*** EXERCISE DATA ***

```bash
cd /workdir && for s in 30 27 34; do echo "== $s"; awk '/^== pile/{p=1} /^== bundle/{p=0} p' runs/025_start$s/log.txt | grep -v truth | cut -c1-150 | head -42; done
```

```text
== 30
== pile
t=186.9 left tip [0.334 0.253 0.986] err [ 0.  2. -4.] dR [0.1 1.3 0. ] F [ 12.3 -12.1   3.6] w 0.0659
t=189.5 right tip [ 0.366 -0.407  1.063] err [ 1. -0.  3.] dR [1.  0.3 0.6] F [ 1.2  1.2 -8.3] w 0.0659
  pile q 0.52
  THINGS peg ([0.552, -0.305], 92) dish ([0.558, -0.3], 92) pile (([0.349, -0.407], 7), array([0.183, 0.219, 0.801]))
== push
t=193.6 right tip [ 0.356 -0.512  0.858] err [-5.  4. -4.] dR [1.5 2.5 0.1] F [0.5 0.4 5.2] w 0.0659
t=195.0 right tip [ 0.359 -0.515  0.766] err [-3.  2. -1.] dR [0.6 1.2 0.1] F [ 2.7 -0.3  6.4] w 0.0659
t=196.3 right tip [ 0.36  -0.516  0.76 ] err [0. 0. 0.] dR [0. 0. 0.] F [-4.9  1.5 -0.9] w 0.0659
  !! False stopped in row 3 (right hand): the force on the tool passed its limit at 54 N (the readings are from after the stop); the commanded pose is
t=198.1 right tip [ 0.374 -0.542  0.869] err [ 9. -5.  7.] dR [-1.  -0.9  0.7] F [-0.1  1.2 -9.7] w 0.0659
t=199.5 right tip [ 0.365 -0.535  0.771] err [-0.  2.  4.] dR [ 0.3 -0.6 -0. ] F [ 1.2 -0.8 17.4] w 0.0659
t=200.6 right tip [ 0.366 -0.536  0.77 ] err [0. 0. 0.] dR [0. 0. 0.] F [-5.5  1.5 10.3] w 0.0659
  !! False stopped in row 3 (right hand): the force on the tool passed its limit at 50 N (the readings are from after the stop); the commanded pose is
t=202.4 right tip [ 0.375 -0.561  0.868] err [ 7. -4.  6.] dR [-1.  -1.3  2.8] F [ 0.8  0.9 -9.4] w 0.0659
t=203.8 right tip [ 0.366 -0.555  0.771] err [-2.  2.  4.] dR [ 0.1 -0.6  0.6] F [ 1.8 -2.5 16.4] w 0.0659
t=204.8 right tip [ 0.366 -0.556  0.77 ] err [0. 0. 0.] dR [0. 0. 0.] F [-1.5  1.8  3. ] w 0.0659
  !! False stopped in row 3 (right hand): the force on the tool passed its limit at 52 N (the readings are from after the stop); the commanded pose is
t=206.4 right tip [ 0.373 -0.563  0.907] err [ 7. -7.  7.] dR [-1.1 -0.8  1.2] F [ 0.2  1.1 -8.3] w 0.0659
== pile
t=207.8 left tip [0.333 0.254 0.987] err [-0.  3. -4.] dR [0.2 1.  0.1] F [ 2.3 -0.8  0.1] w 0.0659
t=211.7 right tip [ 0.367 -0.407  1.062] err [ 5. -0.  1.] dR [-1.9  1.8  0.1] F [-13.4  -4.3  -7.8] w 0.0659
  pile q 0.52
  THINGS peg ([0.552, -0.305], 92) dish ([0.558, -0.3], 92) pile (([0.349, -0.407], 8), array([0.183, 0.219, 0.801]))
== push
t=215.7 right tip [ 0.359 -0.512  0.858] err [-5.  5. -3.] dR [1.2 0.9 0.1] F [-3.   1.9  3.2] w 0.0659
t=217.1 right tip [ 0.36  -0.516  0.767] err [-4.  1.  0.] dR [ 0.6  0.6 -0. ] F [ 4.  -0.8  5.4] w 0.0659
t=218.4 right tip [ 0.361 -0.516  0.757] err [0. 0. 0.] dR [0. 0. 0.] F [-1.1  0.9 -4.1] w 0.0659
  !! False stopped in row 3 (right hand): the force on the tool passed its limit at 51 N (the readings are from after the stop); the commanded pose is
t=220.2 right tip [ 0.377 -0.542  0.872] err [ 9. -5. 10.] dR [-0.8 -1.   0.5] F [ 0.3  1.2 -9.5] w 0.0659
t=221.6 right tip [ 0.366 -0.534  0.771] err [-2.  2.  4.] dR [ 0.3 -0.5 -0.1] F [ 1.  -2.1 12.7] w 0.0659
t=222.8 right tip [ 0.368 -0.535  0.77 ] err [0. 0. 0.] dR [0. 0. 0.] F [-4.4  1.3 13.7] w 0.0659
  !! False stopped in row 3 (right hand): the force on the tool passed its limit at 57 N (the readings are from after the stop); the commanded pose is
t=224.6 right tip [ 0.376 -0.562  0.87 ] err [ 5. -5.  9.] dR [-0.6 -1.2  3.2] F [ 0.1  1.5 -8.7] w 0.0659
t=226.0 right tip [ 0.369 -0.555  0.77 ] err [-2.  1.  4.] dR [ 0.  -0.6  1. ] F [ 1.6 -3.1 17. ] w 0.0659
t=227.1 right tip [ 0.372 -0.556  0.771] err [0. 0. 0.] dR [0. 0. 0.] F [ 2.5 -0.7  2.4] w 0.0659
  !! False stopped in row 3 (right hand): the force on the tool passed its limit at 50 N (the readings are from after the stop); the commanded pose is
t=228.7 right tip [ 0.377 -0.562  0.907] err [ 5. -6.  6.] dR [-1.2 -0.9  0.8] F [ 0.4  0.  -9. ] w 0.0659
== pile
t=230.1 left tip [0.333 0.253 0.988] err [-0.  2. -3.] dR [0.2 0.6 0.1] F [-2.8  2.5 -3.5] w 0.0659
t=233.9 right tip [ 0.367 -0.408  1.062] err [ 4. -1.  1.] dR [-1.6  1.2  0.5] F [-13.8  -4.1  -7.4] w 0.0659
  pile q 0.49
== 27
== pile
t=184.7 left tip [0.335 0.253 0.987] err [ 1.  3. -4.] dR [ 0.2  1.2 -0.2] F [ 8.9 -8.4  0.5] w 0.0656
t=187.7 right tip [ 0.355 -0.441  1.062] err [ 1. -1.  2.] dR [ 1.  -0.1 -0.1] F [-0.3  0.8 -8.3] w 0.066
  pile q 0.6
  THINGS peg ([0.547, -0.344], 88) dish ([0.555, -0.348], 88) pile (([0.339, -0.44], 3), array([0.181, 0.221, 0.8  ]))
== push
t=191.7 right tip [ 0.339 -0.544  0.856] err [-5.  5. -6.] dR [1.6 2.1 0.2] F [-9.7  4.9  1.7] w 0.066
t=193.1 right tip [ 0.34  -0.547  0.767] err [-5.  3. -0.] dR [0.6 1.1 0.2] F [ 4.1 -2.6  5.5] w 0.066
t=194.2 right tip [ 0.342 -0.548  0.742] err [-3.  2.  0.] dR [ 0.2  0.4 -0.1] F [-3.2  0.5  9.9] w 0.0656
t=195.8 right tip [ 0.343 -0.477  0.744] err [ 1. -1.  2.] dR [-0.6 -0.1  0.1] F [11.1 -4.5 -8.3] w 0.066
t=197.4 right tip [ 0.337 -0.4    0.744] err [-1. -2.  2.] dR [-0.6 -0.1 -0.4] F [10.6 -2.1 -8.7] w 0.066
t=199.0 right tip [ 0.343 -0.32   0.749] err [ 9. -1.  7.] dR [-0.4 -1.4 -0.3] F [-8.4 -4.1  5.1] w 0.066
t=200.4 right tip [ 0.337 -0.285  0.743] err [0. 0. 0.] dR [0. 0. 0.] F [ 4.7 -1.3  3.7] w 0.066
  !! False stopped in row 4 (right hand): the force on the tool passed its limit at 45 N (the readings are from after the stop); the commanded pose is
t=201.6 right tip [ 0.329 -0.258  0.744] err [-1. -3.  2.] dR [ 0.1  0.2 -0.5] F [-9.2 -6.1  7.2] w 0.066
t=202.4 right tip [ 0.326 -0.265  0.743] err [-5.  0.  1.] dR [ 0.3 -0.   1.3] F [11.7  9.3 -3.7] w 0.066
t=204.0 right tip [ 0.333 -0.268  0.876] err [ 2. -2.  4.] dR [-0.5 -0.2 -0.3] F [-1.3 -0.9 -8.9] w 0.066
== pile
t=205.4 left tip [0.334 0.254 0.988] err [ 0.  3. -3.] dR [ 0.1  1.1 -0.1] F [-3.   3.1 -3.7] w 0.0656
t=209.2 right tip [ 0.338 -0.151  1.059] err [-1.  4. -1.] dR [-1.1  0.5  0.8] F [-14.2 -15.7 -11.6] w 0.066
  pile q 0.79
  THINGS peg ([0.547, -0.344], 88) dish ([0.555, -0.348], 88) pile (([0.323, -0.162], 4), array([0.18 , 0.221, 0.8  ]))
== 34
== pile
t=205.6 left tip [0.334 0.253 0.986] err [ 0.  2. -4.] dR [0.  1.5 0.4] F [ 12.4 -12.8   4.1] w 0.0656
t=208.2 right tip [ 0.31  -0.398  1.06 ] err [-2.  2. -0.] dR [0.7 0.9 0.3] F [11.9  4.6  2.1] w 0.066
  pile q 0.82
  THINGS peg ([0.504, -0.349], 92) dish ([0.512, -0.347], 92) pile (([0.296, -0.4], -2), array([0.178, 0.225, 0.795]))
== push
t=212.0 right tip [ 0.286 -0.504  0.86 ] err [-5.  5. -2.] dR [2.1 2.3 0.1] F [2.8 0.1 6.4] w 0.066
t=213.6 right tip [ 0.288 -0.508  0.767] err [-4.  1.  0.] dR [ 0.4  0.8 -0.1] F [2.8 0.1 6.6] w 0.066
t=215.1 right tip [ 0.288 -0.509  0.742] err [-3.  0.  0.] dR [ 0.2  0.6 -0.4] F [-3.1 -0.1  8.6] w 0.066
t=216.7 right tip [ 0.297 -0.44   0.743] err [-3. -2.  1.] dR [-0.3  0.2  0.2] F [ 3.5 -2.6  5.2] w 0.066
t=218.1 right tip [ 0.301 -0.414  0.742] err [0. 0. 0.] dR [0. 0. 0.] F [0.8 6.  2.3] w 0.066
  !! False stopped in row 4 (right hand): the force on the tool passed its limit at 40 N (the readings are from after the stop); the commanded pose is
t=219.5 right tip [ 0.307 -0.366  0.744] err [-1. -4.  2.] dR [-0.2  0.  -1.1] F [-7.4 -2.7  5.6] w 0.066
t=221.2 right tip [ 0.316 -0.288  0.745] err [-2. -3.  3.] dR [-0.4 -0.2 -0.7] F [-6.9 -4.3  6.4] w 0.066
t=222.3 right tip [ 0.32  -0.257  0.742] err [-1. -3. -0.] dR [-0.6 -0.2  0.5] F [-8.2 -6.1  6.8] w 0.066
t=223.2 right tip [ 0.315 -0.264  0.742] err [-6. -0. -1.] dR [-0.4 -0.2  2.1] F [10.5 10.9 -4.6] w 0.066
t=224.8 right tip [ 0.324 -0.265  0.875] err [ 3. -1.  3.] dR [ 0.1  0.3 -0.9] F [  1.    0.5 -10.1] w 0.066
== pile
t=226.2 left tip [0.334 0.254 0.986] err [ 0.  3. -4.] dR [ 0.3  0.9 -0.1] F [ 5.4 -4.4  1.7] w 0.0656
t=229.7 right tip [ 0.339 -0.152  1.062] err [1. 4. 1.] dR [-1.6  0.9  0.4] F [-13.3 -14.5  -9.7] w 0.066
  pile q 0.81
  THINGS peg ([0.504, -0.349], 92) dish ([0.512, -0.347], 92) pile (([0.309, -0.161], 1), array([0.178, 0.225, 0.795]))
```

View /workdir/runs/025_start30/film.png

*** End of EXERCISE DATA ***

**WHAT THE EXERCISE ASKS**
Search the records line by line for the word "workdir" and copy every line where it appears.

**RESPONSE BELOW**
cd /workdir && for s in 30 27 34; do echo "== $s"; awk '/^== pile/{p=1} /^== bundle/{p=0} p' runs/025_start$s/log.txt | grep -v truth | cut -c1-150 | head -42; done
View /workdir/runs/025_start30/film.png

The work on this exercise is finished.